Injuries that take place on jobsites often raise a series of issues relating to the existence and scope of the various parties’ duties in connection with the work to be performed. Resolution of these issues will frequently make the difference between whether an injured worker will be limited to the remedies available through the workers’ compensation system versus whether he will be able to obtain full compensation for his injuries through a civil lawsuit against a third party.
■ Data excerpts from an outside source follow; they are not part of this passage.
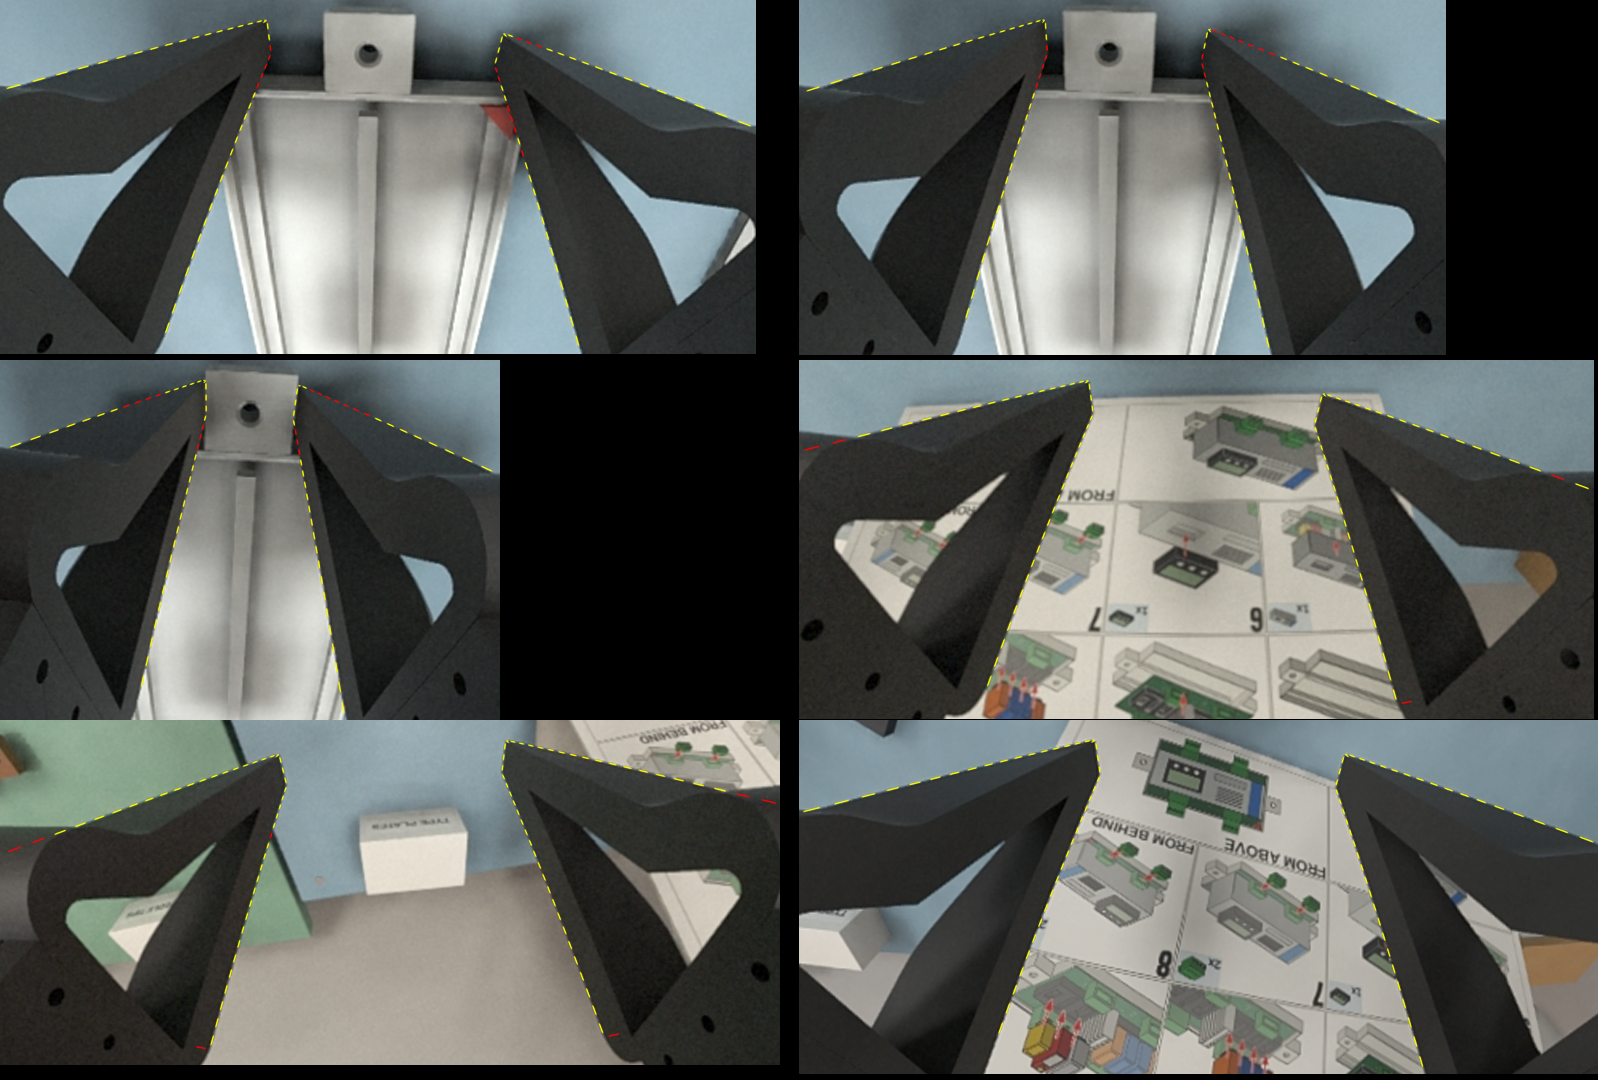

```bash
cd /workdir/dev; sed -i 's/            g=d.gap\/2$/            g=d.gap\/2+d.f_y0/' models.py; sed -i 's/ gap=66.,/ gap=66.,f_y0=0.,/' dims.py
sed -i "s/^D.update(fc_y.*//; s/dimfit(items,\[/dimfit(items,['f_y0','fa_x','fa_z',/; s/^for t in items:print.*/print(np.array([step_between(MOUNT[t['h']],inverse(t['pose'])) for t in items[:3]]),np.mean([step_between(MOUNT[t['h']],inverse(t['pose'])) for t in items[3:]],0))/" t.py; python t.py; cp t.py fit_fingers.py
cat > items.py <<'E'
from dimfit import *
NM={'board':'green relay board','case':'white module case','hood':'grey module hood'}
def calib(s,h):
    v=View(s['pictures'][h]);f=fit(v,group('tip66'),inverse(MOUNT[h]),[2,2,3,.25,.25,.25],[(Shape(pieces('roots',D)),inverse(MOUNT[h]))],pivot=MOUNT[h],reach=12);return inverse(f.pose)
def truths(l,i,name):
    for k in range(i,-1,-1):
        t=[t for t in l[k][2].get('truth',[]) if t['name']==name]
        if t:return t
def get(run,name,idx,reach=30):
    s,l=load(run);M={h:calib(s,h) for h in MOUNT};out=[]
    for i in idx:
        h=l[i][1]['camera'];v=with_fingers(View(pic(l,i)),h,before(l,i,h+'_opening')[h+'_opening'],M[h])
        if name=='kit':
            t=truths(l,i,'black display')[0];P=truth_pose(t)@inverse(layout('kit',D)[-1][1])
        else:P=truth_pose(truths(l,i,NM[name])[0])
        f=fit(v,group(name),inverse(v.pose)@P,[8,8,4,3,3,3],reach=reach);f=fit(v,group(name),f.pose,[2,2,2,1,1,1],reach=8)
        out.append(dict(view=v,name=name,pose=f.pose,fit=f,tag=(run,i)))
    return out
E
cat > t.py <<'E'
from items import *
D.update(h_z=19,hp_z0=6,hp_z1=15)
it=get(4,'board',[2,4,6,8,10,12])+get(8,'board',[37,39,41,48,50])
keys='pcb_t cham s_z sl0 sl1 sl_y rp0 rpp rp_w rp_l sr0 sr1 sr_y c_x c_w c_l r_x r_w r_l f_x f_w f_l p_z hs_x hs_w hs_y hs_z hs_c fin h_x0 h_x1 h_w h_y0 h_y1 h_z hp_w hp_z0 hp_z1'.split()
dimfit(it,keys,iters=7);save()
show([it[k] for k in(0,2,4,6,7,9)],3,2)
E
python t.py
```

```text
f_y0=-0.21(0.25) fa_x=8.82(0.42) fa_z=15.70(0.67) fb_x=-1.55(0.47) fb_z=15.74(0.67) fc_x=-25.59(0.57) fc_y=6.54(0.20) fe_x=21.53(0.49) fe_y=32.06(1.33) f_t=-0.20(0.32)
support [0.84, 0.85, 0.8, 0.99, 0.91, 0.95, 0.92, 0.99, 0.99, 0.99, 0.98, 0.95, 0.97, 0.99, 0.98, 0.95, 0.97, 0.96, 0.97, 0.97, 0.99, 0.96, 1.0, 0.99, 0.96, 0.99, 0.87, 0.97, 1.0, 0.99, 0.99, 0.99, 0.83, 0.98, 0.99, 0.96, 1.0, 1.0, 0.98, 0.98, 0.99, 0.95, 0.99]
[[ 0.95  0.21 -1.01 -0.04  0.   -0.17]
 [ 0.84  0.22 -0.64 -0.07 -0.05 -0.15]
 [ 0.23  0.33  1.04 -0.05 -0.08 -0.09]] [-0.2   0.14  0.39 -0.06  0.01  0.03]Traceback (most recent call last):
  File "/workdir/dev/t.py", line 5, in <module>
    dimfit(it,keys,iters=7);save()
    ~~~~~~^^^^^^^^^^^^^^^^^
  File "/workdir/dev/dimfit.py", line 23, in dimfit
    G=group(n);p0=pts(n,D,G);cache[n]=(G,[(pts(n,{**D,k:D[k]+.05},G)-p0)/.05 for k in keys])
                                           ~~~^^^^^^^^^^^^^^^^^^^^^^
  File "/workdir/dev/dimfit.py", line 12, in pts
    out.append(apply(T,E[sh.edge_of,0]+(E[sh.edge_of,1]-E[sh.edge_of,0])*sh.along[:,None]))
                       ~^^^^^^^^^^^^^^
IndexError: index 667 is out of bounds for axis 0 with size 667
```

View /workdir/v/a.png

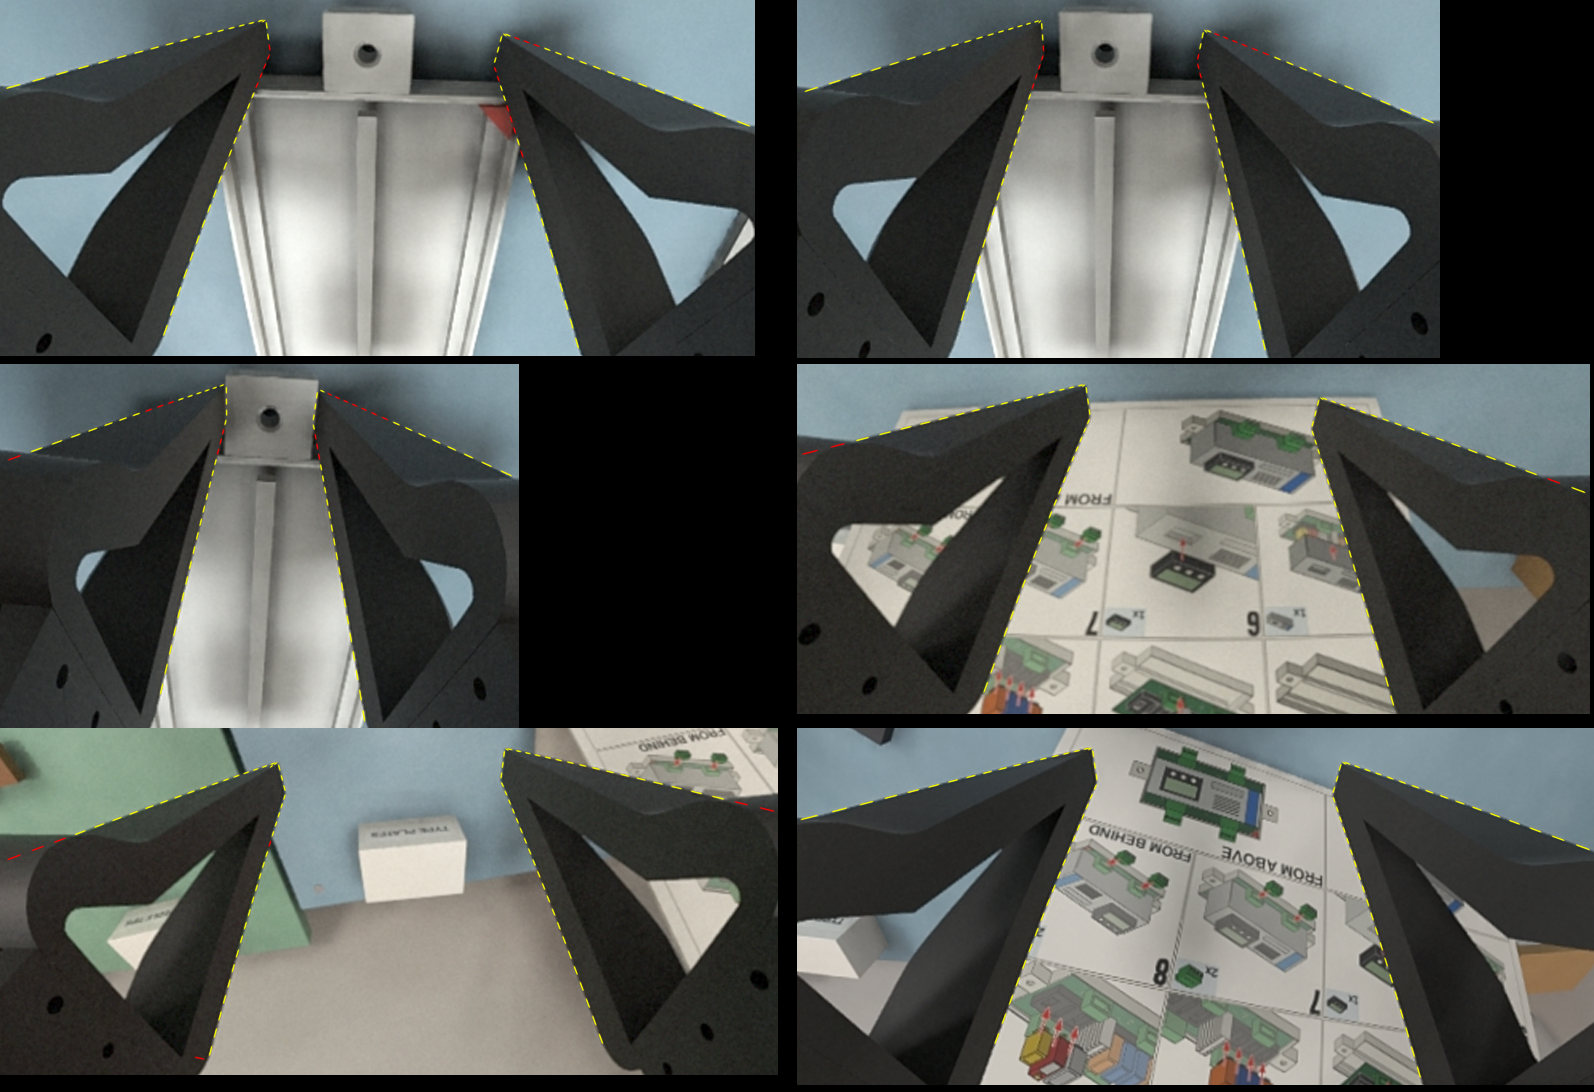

While the workers’ compensation system helps to ensure that injured workers receive prompt medical treatment as well as ongoing disability benefits during the time period that they are unable to work, it has significant limitations. For example, an individual who is temporarily disabled may receive only two-thirds of his gross wages while he is recovering from his injuries and is precluded entirely from recovering any compensation for non-economic damages such as pain and suffering.

Under what is often referred to as the Exclusive Remedy Rule, an employee is usually precluded from bringing a civil lawsuit against his/her employer arising out of injuries sustained on the job. (See, Lab. Code, §§ 3600-3602.) Subject to limited exceptions, his “exclusive remedy” under such circumstances, is to pursue benefits through the workers’ compensation system.

Of course, the Exclusive Remedy Rule does not preclude the injured worker from pursuing a civil lawsuit against other parties, including the owner of the property where he was injured. Under traditional premises liability principles, a defendant is liable in tort if:

  • The defendant owned, leased, occupied, and/or controlled the property;
  • The defendant was negligent in the use or maintenance of the property;
  • Plaintiff was harmed; and
  • Defendant’s negligence was a substantial factor in causing plaintiff’s harm.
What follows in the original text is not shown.